Ever since starting to work on iOS apps and objective C I've been really puzzled by the different locations where one could be declaring and defining variables. On one hand we have the traditional C approach, on the other we have the new ObjectiveC directives that add OO on top of that. Could you folks helps me understand the best practice and situations where I'd want to use these locations for my variables and perhaps correct my present understanding?
Here's a sample class (.h and .m):
#import <Foundation/Foundation.h>
// 1) What do I declare here?
@interface SampleClass : NSObject
{
// 2) ivar declarations
// Pretty much never used?
}
// 3) class-specific method / property declarations
@end
and
#import "SampleClass.h"
// 4) what goes here?
@interface SampleClass()
// 5) private interface, can define private methods and properties here
@end
@implementation SampleClass
{
// 6) define ivars
}
// 7) define methods and synthesize properties from both public and private
// interfaces
@end
Thanks a bunch, folks!
I can understand your confusion. Especially since recent updates to Xcode and the new LLVM compiler changed the way ivars and properties can be declared.

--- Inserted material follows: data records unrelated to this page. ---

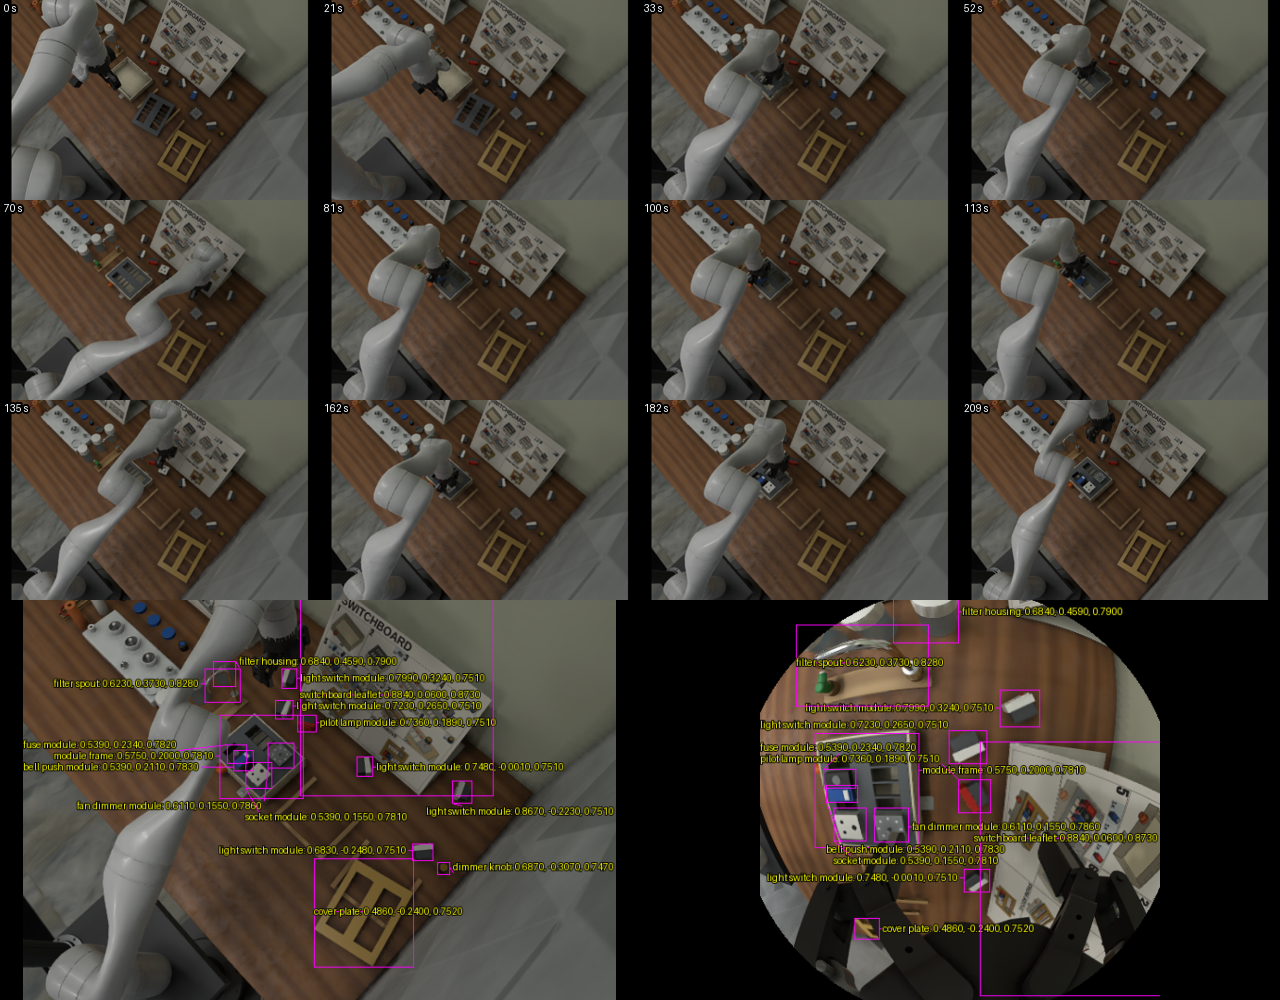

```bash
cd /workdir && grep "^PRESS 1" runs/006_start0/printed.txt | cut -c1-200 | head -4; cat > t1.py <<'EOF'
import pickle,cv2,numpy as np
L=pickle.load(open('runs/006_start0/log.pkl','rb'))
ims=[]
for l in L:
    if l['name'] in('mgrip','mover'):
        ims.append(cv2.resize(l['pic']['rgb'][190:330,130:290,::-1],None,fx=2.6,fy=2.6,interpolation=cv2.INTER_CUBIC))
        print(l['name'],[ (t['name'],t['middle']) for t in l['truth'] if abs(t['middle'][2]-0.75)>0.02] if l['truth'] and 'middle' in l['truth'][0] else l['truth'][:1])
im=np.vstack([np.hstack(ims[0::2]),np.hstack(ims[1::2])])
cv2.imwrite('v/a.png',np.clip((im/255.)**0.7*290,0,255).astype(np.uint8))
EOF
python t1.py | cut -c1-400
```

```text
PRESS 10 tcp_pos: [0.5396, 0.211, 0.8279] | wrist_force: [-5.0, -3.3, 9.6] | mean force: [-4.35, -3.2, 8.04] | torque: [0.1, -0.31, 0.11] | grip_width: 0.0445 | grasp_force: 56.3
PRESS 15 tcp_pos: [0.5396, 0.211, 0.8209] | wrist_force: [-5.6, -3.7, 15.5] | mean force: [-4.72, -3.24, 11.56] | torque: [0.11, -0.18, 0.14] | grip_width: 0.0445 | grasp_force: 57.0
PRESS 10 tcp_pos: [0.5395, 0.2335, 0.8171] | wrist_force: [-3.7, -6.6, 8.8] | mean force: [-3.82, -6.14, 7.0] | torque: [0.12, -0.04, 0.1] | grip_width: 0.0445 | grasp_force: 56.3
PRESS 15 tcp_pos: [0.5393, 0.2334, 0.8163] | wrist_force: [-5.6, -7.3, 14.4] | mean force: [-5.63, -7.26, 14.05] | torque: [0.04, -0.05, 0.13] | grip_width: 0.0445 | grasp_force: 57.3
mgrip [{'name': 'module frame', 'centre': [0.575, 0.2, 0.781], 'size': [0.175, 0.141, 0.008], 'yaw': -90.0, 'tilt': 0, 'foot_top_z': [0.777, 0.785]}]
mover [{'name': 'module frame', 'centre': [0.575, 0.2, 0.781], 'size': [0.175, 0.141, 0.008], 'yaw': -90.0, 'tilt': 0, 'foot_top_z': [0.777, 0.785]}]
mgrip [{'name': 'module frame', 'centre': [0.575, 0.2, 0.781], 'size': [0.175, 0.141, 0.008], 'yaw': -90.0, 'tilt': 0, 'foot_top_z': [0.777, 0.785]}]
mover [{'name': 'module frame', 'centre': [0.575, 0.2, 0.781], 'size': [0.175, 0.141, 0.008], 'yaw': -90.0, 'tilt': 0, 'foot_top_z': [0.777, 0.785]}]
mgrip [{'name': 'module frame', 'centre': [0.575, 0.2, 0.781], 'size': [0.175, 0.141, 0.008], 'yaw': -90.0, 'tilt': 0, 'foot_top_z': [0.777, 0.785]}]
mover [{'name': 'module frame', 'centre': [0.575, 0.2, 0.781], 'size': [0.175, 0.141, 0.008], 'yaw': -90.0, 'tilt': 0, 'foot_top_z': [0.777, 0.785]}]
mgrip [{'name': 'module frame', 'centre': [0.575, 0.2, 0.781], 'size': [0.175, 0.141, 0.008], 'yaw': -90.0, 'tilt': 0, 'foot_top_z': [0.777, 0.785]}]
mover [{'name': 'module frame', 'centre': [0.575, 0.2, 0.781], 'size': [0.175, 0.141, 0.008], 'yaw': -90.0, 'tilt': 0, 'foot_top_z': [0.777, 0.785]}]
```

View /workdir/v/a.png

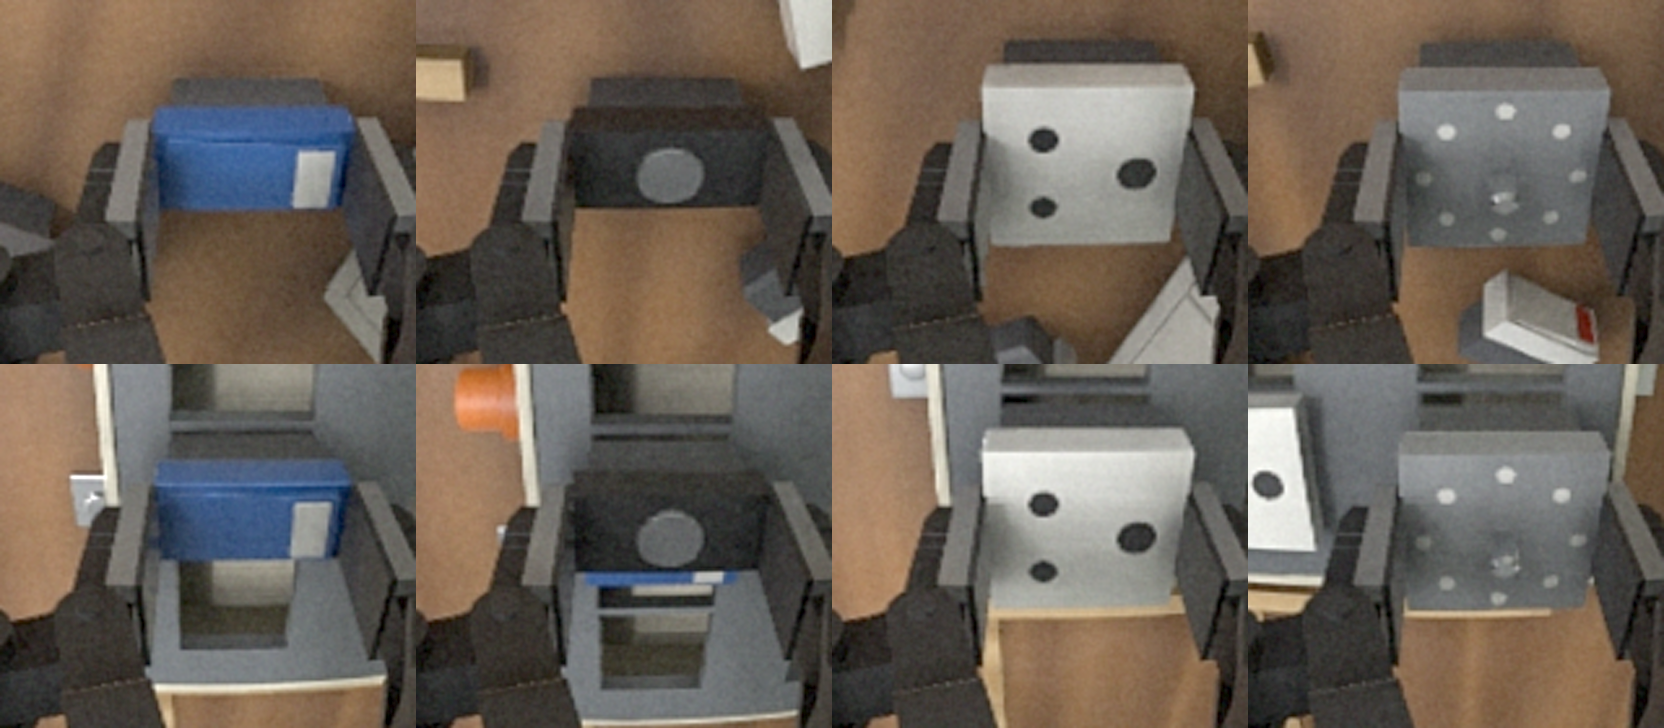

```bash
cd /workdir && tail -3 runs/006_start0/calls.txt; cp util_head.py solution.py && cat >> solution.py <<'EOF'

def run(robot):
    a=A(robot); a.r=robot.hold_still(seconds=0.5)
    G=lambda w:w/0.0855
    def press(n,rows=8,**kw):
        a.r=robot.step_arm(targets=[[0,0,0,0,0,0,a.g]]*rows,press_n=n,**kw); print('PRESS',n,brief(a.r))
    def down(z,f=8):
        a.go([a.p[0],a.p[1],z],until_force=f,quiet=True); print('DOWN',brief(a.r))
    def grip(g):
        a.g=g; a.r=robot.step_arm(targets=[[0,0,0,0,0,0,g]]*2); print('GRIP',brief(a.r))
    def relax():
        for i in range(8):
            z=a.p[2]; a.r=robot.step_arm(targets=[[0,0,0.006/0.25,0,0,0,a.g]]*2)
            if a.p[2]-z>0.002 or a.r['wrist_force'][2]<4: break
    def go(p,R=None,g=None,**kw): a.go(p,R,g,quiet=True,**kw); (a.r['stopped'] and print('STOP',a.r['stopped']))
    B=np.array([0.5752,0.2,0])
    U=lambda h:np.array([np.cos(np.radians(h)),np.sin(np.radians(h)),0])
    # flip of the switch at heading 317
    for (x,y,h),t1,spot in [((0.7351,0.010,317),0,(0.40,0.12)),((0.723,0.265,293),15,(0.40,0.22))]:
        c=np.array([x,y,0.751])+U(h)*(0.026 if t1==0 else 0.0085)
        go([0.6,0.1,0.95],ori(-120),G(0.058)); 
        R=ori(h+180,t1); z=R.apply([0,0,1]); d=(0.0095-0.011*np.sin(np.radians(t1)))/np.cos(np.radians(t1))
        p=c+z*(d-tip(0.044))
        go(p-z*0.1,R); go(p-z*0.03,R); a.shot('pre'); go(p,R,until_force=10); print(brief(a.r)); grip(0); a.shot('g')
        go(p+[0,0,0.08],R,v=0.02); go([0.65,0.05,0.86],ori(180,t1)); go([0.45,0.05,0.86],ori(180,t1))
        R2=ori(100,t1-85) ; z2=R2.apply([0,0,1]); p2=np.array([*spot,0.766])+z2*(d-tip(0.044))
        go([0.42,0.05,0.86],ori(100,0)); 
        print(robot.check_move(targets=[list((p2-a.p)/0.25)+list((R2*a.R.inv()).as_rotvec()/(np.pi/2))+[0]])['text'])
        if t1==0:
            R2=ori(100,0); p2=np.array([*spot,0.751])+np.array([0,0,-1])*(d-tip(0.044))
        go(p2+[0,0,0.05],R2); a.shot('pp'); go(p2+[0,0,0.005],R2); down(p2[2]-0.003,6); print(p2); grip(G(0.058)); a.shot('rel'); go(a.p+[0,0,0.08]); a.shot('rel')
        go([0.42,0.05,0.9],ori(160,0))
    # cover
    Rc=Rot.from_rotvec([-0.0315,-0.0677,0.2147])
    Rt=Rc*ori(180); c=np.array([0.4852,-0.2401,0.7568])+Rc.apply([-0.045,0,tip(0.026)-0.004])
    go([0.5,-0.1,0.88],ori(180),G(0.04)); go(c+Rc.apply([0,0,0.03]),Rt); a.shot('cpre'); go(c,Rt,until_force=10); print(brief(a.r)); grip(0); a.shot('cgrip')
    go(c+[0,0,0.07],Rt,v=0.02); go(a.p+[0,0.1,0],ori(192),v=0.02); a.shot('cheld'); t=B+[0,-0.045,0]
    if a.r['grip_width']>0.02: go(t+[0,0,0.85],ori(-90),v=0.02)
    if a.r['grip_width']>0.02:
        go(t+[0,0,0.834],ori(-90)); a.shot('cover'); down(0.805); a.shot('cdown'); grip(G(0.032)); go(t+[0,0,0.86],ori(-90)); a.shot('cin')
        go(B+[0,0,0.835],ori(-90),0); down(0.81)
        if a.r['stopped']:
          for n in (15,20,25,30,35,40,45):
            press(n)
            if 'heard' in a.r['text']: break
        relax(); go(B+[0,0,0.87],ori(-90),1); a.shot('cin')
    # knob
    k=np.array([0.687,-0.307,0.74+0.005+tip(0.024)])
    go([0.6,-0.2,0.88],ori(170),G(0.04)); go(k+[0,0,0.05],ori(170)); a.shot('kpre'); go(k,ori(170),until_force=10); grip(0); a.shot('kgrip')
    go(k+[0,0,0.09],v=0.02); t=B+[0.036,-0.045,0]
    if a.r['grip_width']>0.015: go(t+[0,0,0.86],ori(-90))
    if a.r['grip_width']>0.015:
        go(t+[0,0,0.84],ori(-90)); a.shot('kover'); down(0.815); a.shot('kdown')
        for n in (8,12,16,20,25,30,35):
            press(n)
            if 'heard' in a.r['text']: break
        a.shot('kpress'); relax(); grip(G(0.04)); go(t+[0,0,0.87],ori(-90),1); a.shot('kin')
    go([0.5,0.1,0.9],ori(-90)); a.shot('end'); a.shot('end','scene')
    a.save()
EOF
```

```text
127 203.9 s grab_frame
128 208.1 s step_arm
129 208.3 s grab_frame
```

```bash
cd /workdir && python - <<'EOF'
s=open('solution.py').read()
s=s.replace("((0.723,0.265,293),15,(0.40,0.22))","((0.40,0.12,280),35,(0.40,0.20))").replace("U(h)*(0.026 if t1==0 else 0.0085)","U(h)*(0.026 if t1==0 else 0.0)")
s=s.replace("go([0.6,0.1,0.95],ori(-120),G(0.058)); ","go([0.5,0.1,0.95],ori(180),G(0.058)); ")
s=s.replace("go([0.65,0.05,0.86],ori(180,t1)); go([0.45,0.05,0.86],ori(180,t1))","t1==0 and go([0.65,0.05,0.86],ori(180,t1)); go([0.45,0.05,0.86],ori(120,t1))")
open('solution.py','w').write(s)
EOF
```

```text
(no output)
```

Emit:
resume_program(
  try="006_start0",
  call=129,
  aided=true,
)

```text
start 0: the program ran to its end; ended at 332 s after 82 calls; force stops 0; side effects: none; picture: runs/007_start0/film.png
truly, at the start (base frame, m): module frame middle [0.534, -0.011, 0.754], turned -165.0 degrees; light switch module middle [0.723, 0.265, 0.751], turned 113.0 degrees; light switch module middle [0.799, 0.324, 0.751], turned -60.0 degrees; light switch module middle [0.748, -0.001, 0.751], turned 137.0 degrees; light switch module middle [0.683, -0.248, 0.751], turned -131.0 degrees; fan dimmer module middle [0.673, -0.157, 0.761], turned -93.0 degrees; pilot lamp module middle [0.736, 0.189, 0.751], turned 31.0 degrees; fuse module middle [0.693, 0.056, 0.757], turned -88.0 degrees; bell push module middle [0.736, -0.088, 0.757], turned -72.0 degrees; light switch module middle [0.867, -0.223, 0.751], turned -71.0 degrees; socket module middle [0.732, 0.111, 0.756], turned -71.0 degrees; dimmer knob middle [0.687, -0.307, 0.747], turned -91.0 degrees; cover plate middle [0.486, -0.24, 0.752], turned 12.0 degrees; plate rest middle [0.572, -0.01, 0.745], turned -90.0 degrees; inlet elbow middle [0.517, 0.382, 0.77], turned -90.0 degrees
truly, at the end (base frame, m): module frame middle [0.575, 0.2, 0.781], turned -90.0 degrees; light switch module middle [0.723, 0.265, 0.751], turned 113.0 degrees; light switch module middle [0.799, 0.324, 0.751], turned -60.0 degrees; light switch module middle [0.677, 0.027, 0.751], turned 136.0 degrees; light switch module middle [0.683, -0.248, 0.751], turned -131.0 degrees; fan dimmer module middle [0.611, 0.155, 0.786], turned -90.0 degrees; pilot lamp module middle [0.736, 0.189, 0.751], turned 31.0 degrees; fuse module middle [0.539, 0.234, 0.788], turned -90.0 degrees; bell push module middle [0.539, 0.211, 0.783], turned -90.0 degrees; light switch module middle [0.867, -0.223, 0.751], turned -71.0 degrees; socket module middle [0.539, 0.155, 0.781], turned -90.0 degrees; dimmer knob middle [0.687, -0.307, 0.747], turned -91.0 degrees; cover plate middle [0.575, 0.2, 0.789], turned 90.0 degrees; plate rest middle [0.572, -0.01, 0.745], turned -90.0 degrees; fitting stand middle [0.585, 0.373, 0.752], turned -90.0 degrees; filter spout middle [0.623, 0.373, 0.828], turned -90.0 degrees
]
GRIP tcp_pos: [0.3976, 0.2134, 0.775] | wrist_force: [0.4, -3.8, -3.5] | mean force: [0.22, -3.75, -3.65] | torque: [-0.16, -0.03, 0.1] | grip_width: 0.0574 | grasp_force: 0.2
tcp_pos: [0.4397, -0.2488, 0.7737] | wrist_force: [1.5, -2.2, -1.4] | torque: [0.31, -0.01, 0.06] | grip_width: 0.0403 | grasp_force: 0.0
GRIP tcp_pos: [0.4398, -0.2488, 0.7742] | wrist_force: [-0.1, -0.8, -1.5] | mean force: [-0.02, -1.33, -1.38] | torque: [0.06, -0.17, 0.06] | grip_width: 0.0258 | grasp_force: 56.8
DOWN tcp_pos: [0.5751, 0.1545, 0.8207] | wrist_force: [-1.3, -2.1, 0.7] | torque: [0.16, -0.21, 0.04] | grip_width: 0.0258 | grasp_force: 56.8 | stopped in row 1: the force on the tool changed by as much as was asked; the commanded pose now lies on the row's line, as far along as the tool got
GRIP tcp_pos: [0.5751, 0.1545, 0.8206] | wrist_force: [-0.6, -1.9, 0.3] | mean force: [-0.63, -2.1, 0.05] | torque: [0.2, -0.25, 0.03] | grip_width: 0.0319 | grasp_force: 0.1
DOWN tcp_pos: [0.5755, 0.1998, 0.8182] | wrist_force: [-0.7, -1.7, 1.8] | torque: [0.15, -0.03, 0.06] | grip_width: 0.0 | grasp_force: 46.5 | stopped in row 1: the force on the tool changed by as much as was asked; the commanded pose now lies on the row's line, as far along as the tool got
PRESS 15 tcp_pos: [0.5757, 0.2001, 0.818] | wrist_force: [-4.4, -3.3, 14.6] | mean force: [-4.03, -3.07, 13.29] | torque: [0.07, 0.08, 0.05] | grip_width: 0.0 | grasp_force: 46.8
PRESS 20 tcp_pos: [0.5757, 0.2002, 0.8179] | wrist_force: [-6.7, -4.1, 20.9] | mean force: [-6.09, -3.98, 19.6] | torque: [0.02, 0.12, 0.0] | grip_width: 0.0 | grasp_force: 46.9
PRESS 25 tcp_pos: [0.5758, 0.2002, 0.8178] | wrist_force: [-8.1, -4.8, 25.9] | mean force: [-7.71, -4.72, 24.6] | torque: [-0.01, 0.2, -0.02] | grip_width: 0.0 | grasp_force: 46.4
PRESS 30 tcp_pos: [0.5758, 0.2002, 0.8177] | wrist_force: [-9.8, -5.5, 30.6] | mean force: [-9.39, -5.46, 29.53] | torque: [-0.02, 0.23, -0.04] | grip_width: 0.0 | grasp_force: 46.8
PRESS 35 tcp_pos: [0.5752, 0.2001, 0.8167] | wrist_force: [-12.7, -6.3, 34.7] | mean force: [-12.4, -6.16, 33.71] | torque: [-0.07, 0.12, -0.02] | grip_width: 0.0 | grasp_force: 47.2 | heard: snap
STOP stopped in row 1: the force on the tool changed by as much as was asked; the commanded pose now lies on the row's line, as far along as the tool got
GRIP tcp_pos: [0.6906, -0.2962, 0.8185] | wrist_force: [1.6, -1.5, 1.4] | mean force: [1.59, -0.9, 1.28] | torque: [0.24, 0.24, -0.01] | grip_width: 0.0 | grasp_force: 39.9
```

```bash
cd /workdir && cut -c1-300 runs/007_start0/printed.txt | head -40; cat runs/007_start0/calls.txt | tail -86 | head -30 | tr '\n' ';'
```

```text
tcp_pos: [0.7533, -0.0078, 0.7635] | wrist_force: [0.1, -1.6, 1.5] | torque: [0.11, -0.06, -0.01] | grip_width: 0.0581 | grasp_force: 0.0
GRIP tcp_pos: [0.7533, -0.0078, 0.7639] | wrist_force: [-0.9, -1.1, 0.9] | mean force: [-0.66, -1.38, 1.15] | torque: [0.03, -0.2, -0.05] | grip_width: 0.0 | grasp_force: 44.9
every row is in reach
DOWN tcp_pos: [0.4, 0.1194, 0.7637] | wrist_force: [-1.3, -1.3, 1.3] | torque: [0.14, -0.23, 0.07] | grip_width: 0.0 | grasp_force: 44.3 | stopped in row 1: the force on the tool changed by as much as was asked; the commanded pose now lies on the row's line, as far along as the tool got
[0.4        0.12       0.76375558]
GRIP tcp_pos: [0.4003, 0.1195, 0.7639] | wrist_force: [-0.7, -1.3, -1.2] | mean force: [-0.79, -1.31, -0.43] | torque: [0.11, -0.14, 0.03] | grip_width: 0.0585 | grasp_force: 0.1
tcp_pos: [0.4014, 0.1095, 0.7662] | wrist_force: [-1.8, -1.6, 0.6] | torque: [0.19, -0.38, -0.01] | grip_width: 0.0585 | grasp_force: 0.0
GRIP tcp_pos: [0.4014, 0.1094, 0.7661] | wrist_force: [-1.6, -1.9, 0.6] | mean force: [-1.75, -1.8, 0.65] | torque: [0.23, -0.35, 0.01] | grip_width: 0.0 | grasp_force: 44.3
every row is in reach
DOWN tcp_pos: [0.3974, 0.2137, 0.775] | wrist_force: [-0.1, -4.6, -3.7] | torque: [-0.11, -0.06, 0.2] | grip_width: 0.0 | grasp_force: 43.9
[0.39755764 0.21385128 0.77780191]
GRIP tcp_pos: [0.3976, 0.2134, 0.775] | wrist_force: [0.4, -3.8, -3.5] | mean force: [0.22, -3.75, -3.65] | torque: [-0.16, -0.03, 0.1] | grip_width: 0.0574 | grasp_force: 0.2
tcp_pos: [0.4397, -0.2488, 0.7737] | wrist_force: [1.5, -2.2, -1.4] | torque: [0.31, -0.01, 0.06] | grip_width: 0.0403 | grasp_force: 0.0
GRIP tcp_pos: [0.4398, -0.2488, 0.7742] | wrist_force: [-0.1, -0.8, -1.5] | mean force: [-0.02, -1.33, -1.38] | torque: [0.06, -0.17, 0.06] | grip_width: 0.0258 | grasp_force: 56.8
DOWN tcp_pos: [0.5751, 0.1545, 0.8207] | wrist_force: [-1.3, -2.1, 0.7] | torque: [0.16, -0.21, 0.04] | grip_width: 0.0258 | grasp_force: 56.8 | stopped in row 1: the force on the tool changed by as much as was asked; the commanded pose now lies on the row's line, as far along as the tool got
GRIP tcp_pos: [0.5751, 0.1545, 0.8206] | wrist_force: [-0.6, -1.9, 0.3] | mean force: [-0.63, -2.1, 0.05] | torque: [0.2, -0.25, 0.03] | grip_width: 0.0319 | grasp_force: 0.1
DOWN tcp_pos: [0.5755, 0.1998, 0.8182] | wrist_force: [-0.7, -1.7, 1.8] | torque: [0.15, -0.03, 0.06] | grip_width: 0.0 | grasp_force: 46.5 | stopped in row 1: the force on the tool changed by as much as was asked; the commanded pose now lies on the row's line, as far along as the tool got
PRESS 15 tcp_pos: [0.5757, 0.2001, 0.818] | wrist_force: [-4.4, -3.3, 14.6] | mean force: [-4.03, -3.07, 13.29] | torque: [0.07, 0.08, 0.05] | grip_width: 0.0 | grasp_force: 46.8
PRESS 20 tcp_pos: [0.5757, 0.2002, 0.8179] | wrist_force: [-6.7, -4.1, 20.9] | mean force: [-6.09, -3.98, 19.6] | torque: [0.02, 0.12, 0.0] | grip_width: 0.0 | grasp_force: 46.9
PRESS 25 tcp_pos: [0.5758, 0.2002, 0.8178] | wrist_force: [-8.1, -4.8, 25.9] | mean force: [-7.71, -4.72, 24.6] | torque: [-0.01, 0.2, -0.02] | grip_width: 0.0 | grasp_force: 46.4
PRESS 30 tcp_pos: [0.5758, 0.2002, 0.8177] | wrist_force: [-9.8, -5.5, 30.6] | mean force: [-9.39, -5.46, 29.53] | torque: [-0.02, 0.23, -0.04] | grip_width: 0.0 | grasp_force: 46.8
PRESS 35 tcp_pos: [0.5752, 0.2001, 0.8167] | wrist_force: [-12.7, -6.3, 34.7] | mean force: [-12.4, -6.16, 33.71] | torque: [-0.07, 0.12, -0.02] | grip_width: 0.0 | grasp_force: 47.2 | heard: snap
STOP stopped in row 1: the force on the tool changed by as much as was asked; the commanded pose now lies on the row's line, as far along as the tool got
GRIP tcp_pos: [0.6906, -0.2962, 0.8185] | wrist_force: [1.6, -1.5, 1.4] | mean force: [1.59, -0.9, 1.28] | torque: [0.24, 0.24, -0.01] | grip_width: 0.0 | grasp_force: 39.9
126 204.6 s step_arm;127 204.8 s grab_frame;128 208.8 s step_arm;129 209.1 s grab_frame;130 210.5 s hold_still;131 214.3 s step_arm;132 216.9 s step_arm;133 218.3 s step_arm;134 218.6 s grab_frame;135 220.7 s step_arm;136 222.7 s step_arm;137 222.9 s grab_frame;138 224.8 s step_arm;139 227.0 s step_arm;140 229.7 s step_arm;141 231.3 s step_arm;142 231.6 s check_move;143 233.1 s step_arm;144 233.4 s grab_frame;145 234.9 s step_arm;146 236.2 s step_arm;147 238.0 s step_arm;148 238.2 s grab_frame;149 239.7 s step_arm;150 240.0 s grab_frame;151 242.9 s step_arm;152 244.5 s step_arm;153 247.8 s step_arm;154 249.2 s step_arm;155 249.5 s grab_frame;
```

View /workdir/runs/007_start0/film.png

Before "modern" Objective-C (in "old" Obj-C 2.0) you didn't have a lot of choices. Instance variables used to be declared in the header between the curly brackets { }
:
// MyClass.h
@interface MyClass : NSObject {
int myVar;
}
@end
You were able to access these variables only in your implementation, but not from other classes. To do that, you had to declare accessor methods, that look something like this:
// MyClass.h
@interface MyClass : NSObject {
int myVar;
}
- (int)myVar;
- (void)setMyVar:(int)newVar;
@end
// MyClass.m
@implementation MyClass
- (int)myVar {
return myVar;
}
- (void)setMyVar:(int)newVar {
if (newVar != myVar) {
myVar = newVar;
}
}
@end
This way you were able to get and set this instance variable from other classes too, using the usual square bracket syntax to send messages (call methods):
// OtherClass.m
int v = [myClass myVar]; // assuming myClass is an object of type MyClass.
[myClass setMyVar:v+1];
Because manually declaring and implementing every accessor method was quite annoying, @property
and @synthesize
were introduced to automatically generate the accessor methods:
// MyClass.h
@interface MyClass : NSObject {
int myVar;
}
@property (nonatomic) int myVar;
@end
// MyClass.m
@implementation MyClass
@synthesize myVar;
@end
The result is much clearer and shorter code. The accessor methods will be implemented for you and you can still use the bracket syntax as before. But in addition, you can also use the dot syntax to access properties:
// OtherClass.m
int v = myClass.myVar; // assuming myClass is an object of type MyClass.
myClass.myVar = v+1;
Since Xcode 4.4 you don't have to declare an instance variable yourself anymore and you can skip @synthesize
too. If you don't declare an ivar, the compiler will add it for you and it will also generate the accessor methods without you having to use @synthesize
.
The default name for the automatically generated ivar is the name or your property starting with an underscore. You can change the generated ivar's name by using @synthesize myVar = iVarName;
// MyClass.h
@interface MyClass : NSObject
@property (nonatomic) int myVar;
@end
// MyClass.m
@implementation MyClass
@end
This will work exactly as the code above. For compatibility reasons you can still declare ivars in the header. But because the only reason why you would want to do that (and not declare a property) is to create a private variable, you can now do that in the implementation file as well and this is the preferred way.
An @interface
block in the implementation file is actually an Extension and can be used to forward declare methods (not needed anymore) and to (re)declare properties. You could for instance declare a readonly
property in your header.
@property (nonatomic, readonly) myReadOnlyVar;
and redeclare it in your implementation file as readwrite
to be able to set it using the property syntax and not only via direct access to the ivar.
As for declaring variables completely outside of any @interface
or @implementation
block, yes those are plain C variables and work exactly the same.